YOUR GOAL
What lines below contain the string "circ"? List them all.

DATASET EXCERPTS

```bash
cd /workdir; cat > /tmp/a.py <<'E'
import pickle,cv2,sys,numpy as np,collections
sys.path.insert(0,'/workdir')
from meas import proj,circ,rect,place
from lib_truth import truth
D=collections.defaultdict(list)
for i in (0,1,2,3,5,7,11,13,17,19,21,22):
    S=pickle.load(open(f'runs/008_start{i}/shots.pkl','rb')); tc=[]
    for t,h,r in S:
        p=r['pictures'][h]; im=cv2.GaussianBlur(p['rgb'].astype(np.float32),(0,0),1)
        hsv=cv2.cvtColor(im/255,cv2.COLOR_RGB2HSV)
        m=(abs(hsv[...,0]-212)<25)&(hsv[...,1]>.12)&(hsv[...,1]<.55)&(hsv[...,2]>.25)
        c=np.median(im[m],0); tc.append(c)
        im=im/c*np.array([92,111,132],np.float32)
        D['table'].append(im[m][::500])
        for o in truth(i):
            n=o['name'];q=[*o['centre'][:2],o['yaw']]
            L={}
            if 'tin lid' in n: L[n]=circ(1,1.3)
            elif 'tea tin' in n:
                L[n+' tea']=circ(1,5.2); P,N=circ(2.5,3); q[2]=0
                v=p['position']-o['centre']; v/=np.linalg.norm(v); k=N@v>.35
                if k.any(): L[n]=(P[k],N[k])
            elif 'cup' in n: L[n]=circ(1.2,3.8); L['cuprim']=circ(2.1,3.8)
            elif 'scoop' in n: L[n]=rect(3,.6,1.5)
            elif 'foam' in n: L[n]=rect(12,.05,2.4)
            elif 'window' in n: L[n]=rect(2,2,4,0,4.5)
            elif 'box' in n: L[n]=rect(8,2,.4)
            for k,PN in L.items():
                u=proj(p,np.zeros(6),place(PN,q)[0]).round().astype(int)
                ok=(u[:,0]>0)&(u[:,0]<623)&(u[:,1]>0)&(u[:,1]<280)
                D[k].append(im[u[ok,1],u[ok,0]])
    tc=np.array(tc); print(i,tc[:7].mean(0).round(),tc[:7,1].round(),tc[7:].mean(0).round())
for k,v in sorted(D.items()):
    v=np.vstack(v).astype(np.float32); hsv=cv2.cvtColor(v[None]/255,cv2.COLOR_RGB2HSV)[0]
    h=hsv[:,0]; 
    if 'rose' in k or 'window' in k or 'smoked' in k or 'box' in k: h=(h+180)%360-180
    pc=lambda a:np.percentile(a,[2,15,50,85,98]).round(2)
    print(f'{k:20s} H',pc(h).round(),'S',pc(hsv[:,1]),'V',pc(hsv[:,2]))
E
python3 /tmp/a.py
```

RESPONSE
from meas import proj,circ,rect,place
            if 'tin lid' in n: L[n]=circ(1,1.3)
                L[n+' tea']=circ(1,5.2); P,N=circ(2.5,3); q[2]=0
            elif 'cup' in n: L[n]=circ(1.2,3.8); L['cuprim']=circ(2.1,3.8)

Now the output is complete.